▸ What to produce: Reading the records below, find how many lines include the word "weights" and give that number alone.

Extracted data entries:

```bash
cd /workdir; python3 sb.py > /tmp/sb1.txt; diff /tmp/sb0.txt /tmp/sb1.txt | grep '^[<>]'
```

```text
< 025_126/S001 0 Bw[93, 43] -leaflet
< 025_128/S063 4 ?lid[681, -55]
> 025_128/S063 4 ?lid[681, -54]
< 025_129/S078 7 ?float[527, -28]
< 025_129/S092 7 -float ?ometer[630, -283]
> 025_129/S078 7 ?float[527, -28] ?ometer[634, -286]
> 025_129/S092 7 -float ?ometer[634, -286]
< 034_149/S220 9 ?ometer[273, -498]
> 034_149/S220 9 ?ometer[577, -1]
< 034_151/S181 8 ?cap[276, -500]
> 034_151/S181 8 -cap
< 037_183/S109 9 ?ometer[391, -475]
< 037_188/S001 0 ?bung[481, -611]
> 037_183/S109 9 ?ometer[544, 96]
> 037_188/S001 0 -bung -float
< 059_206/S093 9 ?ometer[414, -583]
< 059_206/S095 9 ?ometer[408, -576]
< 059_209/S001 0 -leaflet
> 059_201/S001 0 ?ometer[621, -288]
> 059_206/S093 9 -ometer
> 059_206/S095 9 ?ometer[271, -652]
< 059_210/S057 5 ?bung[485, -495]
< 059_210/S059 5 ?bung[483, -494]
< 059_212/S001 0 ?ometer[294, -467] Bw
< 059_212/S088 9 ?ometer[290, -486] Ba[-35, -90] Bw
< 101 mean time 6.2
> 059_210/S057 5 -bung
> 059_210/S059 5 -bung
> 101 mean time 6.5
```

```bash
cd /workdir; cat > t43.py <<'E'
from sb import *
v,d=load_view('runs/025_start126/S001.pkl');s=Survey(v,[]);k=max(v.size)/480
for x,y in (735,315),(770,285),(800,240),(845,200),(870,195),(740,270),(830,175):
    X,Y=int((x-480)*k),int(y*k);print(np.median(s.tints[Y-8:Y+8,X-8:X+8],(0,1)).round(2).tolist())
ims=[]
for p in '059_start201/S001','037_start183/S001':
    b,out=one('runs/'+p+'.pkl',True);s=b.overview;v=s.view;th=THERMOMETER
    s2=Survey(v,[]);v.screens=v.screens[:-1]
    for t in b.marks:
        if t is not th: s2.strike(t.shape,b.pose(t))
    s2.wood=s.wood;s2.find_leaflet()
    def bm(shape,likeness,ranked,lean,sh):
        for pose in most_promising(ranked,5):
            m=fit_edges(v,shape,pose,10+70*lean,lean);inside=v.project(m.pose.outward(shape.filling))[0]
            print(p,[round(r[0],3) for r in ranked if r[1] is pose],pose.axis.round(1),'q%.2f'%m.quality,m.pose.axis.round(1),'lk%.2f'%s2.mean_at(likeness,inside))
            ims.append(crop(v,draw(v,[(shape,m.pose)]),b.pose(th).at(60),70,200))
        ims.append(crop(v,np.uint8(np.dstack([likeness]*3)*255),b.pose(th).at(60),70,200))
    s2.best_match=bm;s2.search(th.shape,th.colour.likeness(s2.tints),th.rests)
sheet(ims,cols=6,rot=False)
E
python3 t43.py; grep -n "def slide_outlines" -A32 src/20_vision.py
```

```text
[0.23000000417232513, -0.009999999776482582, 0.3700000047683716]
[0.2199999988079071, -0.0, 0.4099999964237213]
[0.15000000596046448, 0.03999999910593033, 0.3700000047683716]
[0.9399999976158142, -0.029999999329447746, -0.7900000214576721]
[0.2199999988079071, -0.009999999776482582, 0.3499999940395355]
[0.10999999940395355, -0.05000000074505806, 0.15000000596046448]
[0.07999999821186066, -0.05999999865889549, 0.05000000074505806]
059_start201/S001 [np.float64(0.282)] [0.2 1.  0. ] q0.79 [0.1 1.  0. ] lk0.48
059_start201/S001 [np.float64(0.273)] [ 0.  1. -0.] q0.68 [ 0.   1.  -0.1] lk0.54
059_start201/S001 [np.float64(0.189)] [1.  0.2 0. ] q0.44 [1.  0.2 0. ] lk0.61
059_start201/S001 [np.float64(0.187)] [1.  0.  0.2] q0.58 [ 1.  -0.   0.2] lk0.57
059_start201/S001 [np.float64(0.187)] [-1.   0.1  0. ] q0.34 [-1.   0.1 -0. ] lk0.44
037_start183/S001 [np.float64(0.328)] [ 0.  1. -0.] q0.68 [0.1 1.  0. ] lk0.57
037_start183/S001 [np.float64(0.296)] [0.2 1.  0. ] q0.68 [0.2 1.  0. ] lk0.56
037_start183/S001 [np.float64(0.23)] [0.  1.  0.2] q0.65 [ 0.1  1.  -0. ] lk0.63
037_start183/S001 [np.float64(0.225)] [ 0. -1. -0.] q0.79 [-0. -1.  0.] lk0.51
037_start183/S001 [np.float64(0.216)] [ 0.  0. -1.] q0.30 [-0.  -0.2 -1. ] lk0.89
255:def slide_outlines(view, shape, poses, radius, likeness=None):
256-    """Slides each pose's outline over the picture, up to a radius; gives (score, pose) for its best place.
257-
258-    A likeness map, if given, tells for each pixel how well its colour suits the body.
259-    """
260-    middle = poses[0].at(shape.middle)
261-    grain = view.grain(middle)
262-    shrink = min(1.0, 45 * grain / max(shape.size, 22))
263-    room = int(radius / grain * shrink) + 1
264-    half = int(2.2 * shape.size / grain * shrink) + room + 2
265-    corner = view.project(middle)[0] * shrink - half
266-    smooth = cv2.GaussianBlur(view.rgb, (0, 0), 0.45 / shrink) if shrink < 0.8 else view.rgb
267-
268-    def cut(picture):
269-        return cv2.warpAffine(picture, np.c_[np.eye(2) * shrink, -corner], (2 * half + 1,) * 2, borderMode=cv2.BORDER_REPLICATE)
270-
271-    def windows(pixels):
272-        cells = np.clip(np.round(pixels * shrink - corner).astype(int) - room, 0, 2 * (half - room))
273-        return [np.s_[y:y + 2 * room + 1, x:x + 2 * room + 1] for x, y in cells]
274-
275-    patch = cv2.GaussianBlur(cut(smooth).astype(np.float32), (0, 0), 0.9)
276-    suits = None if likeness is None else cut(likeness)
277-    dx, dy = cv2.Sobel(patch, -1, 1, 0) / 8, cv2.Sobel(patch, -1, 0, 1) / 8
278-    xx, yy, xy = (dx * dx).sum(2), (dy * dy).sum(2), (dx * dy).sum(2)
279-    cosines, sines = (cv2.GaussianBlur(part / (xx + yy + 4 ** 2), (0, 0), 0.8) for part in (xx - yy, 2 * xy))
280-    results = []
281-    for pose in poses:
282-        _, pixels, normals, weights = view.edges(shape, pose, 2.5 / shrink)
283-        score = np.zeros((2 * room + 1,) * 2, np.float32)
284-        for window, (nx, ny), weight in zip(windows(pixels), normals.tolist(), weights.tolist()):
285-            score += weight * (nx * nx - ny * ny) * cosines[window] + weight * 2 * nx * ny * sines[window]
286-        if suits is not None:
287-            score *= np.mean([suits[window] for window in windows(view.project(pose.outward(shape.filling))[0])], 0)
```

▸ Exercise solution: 2